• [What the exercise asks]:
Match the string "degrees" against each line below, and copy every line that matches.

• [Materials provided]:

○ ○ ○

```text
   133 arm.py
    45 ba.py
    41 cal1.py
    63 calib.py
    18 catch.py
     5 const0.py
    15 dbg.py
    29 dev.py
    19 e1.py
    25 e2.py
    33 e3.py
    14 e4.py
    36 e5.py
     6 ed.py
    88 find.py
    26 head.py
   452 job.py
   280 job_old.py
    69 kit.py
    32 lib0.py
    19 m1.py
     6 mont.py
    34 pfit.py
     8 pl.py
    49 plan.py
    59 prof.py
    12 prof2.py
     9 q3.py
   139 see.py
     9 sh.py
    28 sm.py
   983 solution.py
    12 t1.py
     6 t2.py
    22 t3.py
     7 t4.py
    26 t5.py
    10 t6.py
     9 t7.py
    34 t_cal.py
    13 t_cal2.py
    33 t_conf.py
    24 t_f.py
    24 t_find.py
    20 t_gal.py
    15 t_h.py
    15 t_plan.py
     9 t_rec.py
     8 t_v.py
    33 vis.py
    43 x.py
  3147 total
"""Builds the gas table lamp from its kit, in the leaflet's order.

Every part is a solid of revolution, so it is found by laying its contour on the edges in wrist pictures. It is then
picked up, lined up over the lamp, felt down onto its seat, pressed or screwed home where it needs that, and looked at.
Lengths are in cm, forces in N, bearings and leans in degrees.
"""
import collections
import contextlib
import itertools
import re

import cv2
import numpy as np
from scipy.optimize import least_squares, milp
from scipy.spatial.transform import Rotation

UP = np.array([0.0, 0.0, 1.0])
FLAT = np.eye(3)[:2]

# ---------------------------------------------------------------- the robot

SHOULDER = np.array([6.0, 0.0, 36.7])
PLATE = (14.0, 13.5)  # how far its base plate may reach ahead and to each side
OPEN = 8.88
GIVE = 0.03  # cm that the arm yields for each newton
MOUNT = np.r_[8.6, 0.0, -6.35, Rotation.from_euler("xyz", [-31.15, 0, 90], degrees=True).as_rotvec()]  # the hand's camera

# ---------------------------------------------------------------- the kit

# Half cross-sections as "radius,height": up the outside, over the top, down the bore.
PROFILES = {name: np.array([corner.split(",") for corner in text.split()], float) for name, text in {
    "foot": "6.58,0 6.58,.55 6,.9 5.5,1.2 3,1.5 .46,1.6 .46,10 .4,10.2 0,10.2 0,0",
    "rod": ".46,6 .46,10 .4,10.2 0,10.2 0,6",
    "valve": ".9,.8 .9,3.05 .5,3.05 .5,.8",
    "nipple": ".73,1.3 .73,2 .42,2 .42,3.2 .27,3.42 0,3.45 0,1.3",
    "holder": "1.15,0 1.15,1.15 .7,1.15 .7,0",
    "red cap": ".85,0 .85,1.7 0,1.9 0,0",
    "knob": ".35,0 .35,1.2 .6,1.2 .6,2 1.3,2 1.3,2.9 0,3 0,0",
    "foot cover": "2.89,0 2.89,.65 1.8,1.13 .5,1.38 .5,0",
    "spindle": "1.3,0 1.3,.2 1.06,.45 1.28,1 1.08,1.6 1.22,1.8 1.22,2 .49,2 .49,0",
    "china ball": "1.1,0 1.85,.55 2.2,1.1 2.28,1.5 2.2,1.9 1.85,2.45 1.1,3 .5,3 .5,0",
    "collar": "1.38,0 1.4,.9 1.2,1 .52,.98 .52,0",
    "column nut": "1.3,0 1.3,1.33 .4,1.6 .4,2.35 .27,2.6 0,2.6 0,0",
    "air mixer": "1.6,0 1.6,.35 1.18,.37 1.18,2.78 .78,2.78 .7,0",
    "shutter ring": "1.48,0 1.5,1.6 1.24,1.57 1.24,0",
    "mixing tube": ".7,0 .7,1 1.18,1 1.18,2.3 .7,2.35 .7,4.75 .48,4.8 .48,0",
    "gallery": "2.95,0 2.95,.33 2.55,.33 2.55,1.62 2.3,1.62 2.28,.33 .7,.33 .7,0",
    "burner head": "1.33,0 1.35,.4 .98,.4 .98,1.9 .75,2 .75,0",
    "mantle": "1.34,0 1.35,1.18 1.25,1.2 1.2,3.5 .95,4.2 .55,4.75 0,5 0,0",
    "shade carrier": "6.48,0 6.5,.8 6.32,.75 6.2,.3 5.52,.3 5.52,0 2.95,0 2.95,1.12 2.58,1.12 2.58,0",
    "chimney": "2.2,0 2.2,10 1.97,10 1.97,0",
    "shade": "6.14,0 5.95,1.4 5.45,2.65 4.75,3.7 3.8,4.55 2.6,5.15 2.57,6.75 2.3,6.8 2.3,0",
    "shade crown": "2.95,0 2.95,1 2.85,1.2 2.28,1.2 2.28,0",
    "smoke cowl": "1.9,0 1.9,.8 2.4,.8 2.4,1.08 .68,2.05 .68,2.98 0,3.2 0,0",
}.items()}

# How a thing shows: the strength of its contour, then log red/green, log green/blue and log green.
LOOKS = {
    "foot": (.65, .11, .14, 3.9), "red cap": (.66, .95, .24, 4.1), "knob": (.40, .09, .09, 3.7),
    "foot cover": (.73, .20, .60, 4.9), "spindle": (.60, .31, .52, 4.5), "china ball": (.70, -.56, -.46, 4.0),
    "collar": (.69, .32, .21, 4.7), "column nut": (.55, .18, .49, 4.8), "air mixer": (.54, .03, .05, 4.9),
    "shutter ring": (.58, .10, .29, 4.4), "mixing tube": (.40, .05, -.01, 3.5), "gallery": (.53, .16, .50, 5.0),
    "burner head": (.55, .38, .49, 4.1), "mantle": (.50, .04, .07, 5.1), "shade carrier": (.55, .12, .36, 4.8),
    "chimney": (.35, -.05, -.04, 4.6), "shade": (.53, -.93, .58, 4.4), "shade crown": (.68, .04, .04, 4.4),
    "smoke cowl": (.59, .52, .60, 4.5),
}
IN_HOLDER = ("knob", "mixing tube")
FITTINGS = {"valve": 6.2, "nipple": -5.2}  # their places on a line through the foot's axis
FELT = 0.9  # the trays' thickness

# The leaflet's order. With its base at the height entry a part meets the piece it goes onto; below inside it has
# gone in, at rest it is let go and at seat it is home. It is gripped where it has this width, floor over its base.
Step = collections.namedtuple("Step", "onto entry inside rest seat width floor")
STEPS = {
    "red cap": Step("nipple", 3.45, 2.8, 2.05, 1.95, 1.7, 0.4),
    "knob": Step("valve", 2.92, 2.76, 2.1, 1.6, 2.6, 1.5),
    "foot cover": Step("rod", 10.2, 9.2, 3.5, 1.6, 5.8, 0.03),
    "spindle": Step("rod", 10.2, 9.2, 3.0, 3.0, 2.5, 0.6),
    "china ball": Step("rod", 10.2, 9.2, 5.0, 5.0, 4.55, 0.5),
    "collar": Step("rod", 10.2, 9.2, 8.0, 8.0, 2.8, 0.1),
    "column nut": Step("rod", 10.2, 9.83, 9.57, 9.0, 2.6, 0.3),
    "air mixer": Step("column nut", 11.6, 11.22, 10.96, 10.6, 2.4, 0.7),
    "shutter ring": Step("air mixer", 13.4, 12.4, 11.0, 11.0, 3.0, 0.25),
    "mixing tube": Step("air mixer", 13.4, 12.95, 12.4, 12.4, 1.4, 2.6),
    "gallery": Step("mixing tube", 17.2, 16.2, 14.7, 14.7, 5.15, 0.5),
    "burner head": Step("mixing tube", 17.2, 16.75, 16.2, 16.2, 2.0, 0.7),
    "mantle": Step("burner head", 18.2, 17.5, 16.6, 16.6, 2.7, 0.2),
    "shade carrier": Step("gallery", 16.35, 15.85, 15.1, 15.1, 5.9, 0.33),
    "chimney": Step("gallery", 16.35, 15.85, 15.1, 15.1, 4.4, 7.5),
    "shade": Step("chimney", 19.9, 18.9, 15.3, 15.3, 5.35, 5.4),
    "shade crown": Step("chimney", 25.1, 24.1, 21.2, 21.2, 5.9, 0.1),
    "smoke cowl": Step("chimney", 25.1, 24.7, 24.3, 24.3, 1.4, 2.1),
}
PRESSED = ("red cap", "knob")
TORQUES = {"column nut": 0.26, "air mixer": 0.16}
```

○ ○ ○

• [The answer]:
Lengths are in cm, forces in N, bearings and leans in degrees.
MOUNT = np.r_[8.6, 0.0, -6.35, Rotation.from_euler("xyz", [-31.15, 0, 90], degrees=True).as_rotvec()]  # the hand's camera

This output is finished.